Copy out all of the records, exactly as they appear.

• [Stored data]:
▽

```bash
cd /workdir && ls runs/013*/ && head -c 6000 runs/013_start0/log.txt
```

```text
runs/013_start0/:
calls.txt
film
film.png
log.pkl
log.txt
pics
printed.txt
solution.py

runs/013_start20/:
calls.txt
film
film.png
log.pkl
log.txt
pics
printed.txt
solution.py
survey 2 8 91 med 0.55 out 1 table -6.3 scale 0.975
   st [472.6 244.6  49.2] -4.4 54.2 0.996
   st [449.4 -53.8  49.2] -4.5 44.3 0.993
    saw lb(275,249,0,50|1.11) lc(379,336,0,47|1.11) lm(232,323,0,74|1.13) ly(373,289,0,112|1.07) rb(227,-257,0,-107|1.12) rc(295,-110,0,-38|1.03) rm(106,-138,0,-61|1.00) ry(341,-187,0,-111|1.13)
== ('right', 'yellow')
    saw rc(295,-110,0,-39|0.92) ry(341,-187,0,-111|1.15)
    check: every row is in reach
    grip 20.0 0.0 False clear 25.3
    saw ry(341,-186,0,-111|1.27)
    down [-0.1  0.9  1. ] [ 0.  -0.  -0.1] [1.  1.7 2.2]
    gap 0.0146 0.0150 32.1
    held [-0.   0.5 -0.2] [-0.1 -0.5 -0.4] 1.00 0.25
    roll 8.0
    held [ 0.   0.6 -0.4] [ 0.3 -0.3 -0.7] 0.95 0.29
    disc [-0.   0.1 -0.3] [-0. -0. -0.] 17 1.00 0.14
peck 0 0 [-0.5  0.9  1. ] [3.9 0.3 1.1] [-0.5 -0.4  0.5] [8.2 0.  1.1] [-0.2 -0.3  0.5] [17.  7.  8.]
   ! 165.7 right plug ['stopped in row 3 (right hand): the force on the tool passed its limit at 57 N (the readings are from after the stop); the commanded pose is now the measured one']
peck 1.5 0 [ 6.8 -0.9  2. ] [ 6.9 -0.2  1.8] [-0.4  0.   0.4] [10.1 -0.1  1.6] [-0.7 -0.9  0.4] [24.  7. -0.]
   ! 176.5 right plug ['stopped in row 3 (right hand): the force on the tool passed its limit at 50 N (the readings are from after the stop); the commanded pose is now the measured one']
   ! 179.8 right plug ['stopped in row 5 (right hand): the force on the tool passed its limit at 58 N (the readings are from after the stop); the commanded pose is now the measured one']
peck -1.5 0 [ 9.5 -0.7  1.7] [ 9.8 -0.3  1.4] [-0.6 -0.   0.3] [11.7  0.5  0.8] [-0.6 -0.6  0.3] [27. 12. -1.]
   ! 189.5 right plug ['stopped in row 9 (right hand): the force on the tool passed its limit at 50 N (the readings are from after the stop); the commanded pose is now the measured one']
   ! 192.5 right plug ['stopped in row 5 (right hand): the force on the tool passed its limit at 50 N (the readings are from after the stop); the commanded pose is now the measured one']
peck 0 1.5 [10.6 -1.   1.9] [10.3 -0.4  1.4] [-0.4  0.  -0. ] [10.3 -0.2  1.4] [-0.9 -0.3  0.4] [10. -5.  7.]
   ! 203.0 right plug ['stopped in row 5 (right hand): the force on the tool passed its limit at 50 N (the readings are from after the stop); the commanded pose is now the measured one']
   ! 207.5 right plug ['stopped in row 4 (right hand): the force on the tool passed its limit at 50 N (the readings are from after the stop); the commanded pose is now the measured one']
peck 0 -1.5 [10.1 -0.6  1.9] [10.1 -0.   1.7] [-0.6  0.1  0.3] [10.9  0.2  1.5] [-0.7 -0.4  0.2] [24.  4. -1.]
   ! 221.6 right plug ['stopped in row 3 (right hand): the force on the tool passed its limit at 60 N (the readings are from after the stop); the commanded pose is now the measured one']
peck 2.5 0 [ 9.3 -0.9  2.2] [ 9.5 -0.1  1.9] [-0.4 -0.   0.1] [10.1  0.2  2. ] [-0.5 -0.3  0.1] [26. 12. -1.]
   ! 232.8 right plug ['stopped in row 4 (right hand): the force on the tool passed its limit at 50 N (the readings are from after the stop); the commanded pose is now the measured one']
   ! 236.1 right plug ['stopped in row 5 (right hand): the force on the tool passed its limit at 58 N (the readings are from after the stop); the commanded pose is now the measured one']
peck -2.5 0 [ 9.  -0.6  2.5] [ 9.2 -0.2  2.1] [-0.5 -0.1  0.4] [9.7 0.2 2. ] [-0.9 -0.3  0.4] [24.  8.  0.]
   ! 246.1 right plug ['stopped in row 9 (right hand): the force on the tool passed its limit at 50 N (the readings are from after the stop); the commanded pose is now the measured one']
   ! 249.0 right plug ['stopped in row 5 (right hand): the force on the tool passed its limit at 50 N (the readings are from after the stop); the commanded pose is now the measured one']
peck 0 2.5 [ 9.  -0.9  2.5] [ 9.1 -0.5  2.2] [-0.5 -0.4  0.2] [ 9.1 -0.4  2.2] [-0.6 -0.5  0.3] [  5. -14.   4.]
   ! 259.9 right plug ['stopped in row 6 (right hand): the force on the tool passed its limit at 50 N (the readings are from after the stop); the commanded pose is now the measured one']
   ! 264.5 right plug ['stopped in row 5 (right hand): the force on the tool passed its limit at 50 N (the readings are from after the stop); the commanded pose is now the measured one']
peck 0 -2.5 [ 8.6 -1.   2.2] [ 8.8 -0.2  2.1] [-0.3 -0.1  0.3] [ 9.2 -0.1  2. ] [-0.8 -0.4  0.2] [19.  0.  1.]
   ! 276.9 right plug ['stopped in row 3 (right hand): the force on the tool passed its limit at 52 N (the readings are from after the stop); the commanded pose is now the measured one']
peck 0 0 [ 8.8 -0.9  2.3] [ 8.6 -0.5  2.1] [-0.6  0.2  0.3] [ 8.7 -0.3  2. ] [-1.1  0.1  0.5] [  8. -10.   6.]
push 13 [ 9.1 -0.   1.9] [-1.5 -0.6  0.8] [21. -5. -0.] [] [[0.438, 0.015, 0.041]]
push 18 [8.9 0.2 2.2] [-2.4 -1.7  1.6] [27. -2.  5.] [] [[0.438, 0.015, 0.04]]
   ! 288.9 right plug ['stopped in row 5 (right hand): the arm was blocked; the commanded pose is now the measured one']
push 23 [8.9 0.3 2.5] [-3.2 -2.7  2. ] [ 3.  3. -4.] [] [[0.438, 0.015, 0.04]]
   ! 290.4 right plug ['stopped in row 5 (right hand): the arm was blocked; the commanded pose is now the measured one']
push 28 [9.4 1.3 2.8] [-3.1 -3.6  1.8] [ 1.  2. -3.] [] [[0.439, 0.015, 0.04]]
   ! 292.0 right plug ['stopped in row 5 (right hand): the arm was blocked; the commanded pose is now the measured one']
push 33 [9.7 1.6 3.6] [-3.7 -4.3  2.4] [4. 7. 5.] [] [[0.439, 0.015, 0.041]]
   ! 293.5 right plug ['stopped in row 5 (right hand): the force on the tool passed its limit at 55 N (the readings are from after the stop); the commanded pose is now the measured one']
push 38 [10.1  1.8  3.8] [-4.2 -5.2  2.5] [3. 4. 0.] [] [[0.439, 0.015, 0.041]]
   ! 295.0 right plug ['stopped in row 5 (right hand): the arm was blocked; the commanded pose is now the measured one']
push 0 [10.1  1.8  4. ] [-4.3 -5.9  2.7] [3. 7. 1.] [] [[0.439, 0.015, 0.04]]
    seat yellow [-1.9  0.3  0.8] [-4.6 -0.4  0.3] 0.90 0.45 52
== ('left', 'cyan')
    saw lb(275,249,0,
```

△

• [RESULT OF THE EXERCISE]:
```bash
cd /workdir && ls runs/013*/ && head -c 6000 runs/013_start0/log.txt
```

```text
runs/013_start0/:
calls.txt
film
film.png
log.pkl
log.txt
pics
printed.txt
solution.py

runs/013_start20/:
calls.txt
film
film.png
log.pkl
log.txt
pics
printed.txt
solution.py
survey 2 8 91 med 0.55 out 1 table -6.3 scale 0.975
   st [472.6 244.6  49.2] -4.4 54.2 0.996
   st [449.4 -53.8  49.2] -4.5 44.3 0.993
    saw lb(275,249,0,50|1.11) lc(379,336,0,47|1.11) lm(232,323,0,74|1.13) ly(373,289,0,112|1.07) rb(227,-257,0,-107|1.12) rc(295,-110,0,-38|1.03) rm(106,-138,0,-61|1.00) ry(341,-187,0,-111|1.13)
== ('right', 'yellow')
    saw rc(295,-110,0,-39|0.92) ry(341,-187,0,-111|1.15)
    check: every row is in reach
    grip 20.0 0.0 False clear 25.3
    saw ry(341,-186,0,-111|1.27)
    down [-0.1  0.9  1. ] [ 0.  -0.  -0.1] [1.  1.7 2.2]
    gap 0.0146 0.0150 32.1
    held [-0.   0.5 -0.2] [-0.1 -0.5 -0.4] 1.00 0.25
    roll 8.0
    held [ 0.   0.6 -0.4] [ 0.3 -0.3 -0.7] 0.95 0.29
    disc [-0.   0.1 -0.3] [-0. -0. -0.] 17 1.00 0.14
peck 0 0 [-0.5  0.9  1. ] [3.9 0.3 1.1] [-0.5 -0.4  0.5] [8.2 0.  1.1] [-0.2 -0.3  0.5] [17.  7.  8.]
   ! 165.7 right plug ['stopped in row 3 (right hand): the force on the tool passed its limit at 57 N (the readings are from after the stop); the commanded pose is now the measured one']
peck 1.5 0 [ 6.8 -0.9  2. ] [ 6.9 -0.2  1.8] [-0.4  0.   0.4] [10.1 -0.1  1.6] [-0.7 -0.9  0.4] [24.  7. -0.]
   ! 176.5 right plug ['stopped in row 3 (right hand): the force on the tool passed its limit at 50 N (the readings are from after the stop); the commanded pose is now the measured one']
   ! 179.8 right plug ['stopped in row 5 (right hand): the force on the tool passed its limit at 58 N (the readings are from after the stop); the commanded pose is now the measured one']
peck -1.5 0 [ 9.5 -0.7  1.7] [ 9.8 -0.3  1.4] [-0.6 -0.   0.3] [11.7  0.5  0.8] [-0.6 -0.6  0.3] [27. 12. -1.]
   ! 189.5 right plug ['stopped in row 9 (right hand): the force on the tool passed its limit at 50 N (the readings are from after the stop); the commanded pose is now the measured one']
   ! 192.5 right plug ['stopped in row 5 (right hand): the force on the tool passed its limit at 50 N (the readings are from after the stop); the commanded pose is now the measured one']
peck 0 1.5 [10.6 -1.   1.9] [10.3 -0.4  1.4] [-0.4  0.  -0. ] [10.3 -0.2  1.4] [-0.9 -0.3  0.4] [10. -5.  7.]
   ! 203.0 right plug ['stopped in row 5 (right hand): the force on the tool passed its limit at 50 N (the readings are from after the stop); the commanded pose is now the measured one']
   ! 207.5 right plug ['stopped in row 4 (right hand): the force on the tool passed its limit at 50 N (the readings are from after the stop); the commanded pose is now the measured one']
peck 0 -1.5 [10.1 -0.6  1.9] [10.1 -0.   1.7] [-0.6  0.1  0.3] [10.9  0.2  1.5] [-0.7 -0.4  0.2] [24.  4. -1.]
   ! 221.6 right plug ['stopped in row 3 (right hand): the force on the tool passed its limit at 60 N (the readings are from after the stop); the commanded pose is now the measured one']
peck 2.5 0 [ 9.3 -0.9  2.2] [ 9.5 -0.1  1.9] [-0.4 -0.   0.1] [10.1  0.2  2. ] [-0.5 -0.3  0.1] [26. 12. -1.]
   ! 232.8 right plug ['stopped in row 4 (right hand): the force on the tool passed its limit at 50 N (the readings are from after the stop); the commanded pose is now the measured one']
   ! 236.1 right plug ['stopped in row 5 (right hand): the force on the tool passed its limit at 58 N (the readings are from after the stop); the commanded pose is now the measured one']
peck -2.5 0 [ 9.  -0.6  2.5] [ 9.2 -0.2  2.1] [-0.5 -0.1  0.4] [9.7 0.2 2. ] [-0.9 -0.3  0.4] [24.  8.  0.]
   ! 246.1 right plug ['stopped in row 9 (right hand): the force on the tool passed its limit at 50 N (the readings are from after the stop); the commanded pose is now the measured one']
   ! 249.0 right plug ['stopped in row 5 (right hand): the force on the tool passed its limit at 50 N (the readings are from after the stop); the commanded pose is now the measured one']
peck 0 2.5 [ 9.  -0.9  2.5] [ 9.1 -0.5  2.2] [-0.5 -0.4  0.2] [ 9.1 -0.4  2.2] [-0.6 -0.5  0.3] [  5. -14.   4.]
   ! 259.9 right plug ['stopped in row 6 (right hand): the force on the tool passed its limit at 50 N (the readings are from after the stop); the commanded pose is now the measured one']
   ! 264.5 right plug ['stopped in row 5 (right hand): the force on the tool passed its limit at 50 N (the readings are from after the stop); the commanded pose is now the measured one']
peck 0 -2.5 [ 8.6 -1.   2.2] [ 8.8 -0.2  2.1] [-0.3 -0.1  0.3] [ 9.2 -0.1  2. ] [-0.8 -0.4  0.2] [19.  0.  1.]
   ! 276.9 right plug ['stopped in row 3 (right hand): the force on the tool passed its limit at 52 N (the readings are from after the stop); the commanded pose is now the measured one']
peck 0 0 [ 8.8 -0.9  2.3] [ 8.6 -0.5  2.1] [-0.6  0.2  0.3] [ 8.7 -0.3  2. ] [-1.1  0.1  0.5] [  8. -10.   6.]
push 13 [ 9.1 -0.   1.9] [-1.5 -0.6  0.8] [21. -5. -0.] [] [[0.438, 0.015, 0.041]]
push 18 [8.9 0.2 2.2] [-2.4 -1.7  1.6] [27. -2.  5.] [] [[0.438, 0.015, 0.04]]
   ! 288.9 right plug ['stopped in row 5 (right hand): the arm was blocked; the commanded pose is now the measured one']
push 23 [8.9 0.3 2.5] [-3.2 -2.7  2. ] [ 3.  3. -4.] [] [[0.438, 0.015, 0.04]]
   ! 290.4 right plug ['stopped in row 5 (right hand): the arm was blocked; the commanded pose is now the measured one']
push 28 [9.4 1.3 2.8] [-3.1 -3.6  1.8] [ 1.  2. -3.] [] [[0.439, 0.015, 0.04]]
   ! 292.0 right plug ['stopped in row 5 (right hand): the arm was blocked; the commanded pose is now the measured one']
push 33 [9.7 1.6 3.6] [-3.7 -4.3  2.4] [4. 7. 5.] [] [[0.439, 0.015, 0.041]]
   ! 293.5 right plug ['stopped in row 5 (right hand): the force on the tool passed its limit at 55 N (the readings are from after the stop); the commanded pose is now the measured one']
push 38 [10.1  1.8  3.8] [-4.2 -5.2  2.5] [3. 4. 0.] [] [[0.439, 0.015, 0.041]]
   ! 295.0 right plug ['stopped in row 5 (right hand): the arm was blocked; the commanded pose is now the measured one']
push 0 [10.1  1.8  4. ] [-4.3 -5.9  2.7] [3. 7. 1.] [] [[0.439, 0.015, 0.04]]
    seat yellow [-1.9  0.3  0.8] [-4.6 -0.4  0.3] 0.90 0.45 52
== ('left', 'cyan')
    saw lb(275,249,0,
```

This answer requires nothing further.